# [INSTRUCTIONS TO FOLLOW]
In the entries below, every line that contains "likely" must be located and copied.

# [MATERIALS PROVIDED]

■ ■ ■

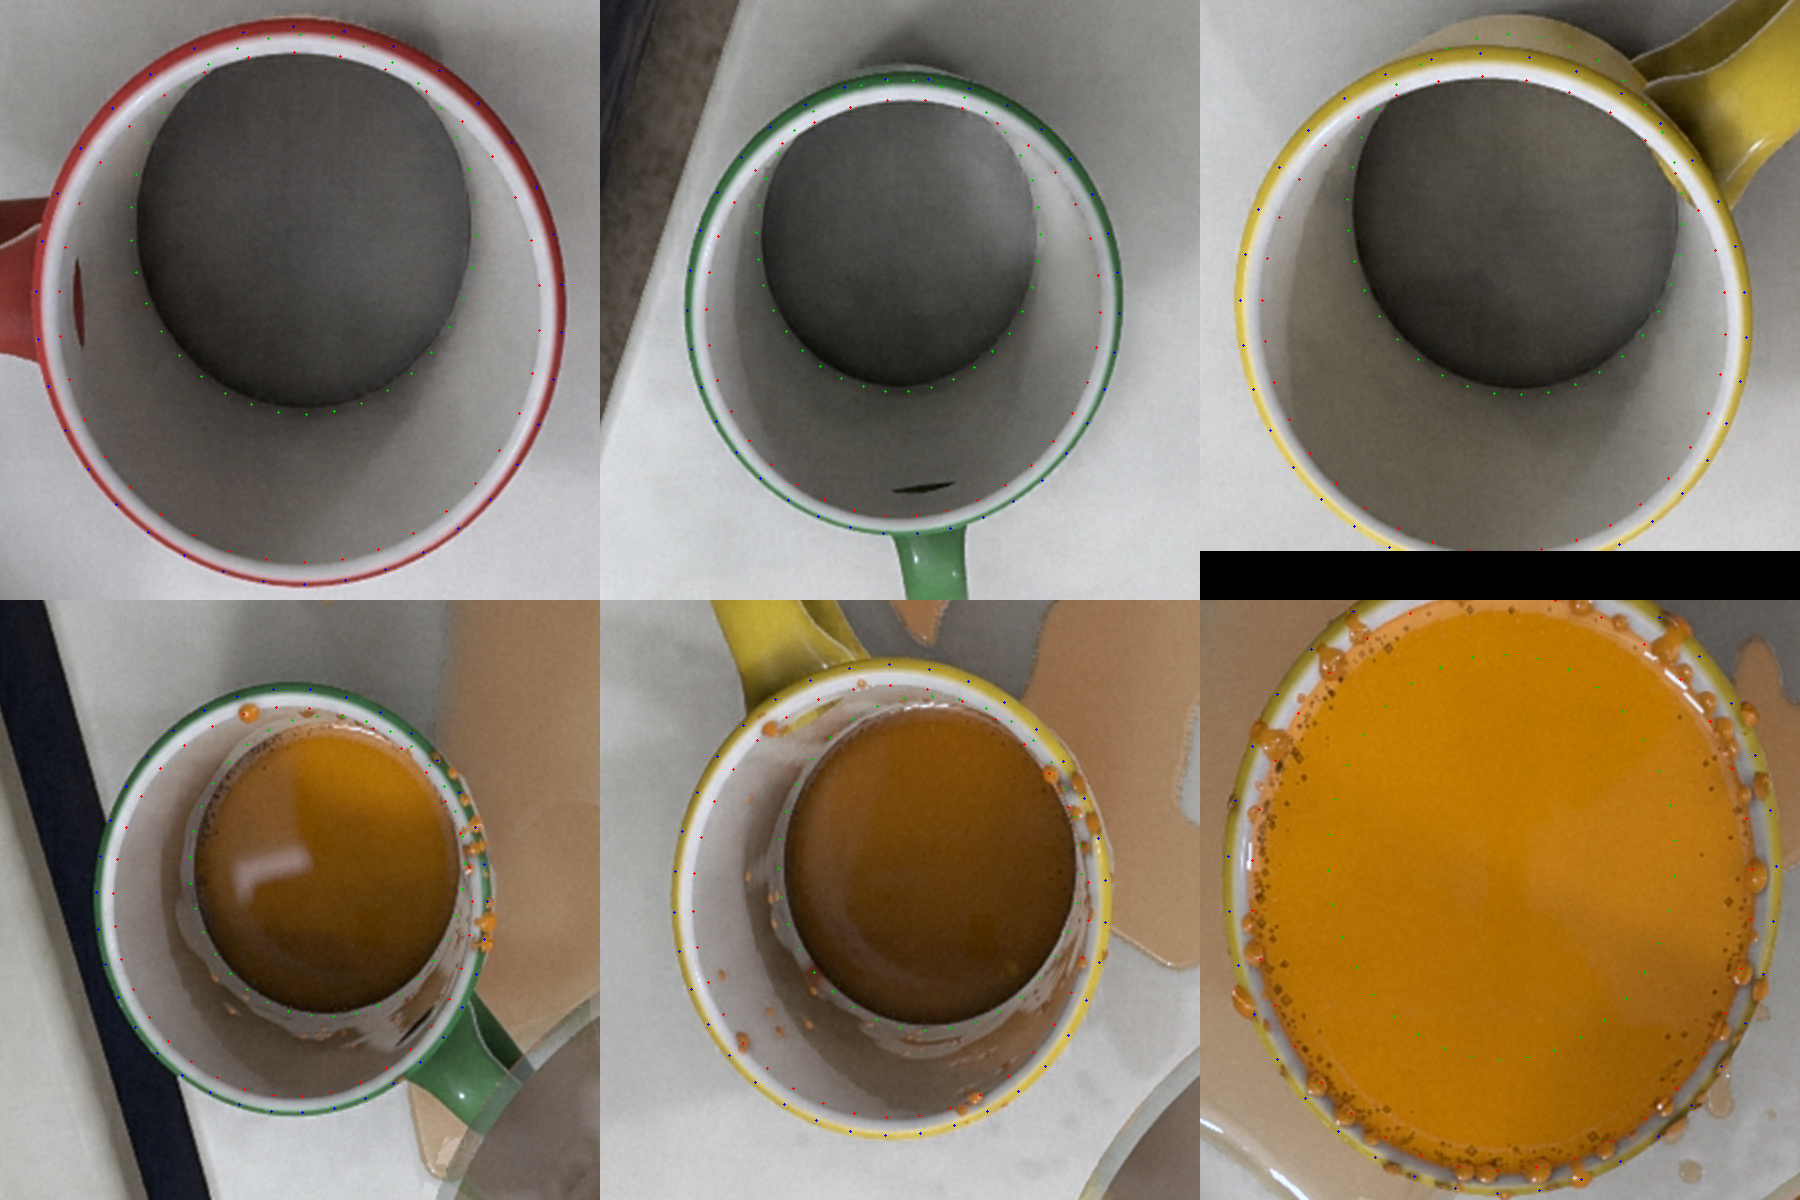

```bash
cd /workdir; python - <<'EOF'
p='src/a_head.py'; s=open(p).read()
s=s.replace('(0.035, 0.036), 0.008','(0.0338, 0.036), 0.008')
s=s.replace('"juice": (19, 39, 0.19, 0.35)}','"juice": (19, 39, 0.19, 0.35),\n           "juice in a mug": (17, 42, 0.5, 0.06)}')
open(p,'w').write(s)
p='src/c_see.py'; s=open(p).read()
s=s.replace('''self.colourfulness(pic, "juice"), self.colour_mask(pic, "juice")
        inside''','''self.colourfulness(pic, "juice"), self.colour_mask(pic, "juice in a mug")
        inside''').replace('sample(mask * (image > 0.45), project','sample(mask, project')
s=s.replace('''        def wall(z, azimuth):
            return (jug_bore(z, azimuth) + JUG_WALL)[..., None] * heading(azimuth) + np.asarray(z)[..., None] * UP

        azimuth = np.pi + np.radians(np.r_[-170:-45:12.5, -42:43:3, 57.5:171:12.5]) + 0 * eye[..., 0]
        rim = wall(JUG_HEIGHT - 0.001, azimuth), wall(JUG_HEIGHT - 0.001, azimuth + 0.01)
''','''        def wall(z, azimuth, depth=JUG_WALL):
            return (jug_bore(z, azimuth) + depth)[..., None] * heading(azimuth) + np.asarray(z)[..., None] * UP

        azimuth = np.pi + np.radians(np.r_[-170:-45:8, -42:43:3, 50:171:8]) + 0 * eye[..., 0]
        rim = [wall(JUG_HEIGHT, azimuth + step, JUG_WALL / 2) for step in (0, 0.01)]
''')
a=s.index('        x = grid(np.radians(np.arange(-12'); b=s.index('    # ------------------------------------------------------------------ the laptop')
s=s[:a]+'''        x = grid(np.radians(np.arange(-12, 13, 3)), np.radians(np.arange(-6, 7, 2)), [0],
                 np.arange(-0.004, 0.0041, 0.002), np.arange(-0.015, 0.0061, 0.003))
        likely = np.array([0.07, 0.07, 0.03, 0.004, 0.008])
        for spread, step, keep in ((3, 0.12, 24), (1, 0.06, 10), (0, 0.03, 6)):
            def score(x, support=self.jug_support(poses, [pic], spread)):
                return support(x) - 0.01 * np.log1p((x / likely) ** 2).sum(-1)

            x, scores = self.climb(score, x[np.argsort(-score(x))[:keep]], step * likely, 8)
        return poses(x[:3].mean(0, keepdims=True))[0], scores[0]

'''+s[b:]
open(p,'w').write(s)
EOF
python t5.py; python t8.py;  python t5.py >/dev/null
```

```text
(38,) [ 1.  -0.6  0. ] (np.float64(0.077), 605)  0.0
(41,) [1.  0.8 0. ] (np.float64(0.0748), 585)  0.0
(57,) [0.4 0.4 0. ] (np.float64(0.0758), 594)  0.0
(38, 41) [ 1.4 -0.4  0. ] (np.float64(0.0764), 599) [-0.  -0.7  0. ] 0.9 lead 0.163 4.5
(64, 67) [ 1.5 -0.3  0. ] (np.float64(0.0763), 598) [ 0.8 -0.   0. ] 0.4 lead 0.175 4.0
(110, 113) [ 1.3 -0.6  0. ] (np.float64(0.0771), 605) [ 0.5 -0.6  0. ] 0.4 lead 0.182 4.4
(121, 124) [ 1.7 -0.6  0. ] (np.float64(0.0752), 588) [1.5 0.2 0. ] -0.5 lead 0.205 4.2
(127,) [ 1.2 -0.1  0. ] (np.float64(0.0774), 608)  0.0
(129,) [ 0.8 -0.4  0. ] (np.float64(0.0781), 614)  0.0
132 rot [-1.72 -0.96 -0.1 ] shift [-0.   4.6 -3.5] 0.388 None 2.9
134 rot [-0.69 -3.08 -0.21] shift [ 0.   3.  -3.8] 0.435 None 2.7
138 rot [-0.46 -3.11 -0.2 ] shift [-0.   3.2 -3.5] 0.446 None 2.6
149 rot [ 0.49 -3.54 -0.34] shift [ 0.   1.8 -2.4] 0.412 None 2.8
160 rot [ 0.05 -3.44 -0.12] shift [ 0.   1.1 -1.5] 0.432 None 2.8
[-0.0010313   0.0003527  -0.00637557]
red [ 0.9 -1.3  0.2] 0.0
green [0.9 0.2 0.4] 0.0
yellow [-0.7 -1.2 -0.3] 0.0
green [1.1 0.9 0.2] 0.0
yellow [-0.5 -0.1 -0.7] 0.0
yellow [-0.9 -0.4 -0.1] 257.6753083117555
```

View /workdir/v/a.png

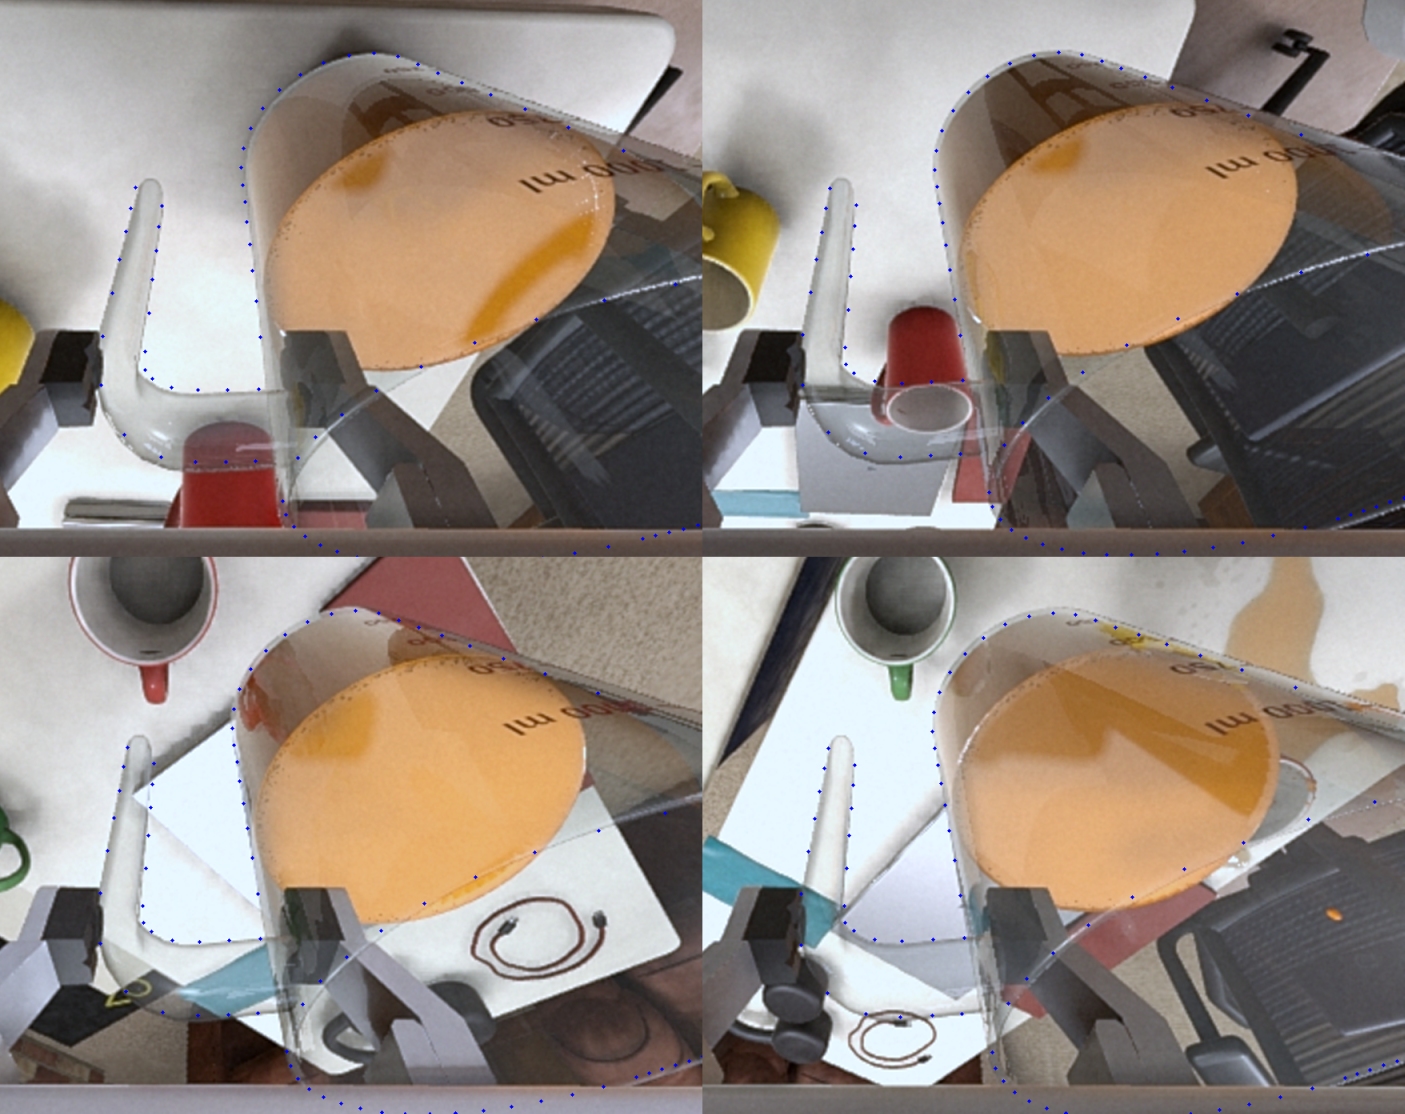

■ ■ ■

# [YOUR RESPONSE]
        likely = np.array([0.07, 0.07, 0.03, 0.004, 0.008])
                return support(x) - 0.01 * np.log1p((x / likely) ** 2).sum(-1)
            x, scores = self.climb(score, x[np.argsort(-score(x))[:keep]], step * likely, 8)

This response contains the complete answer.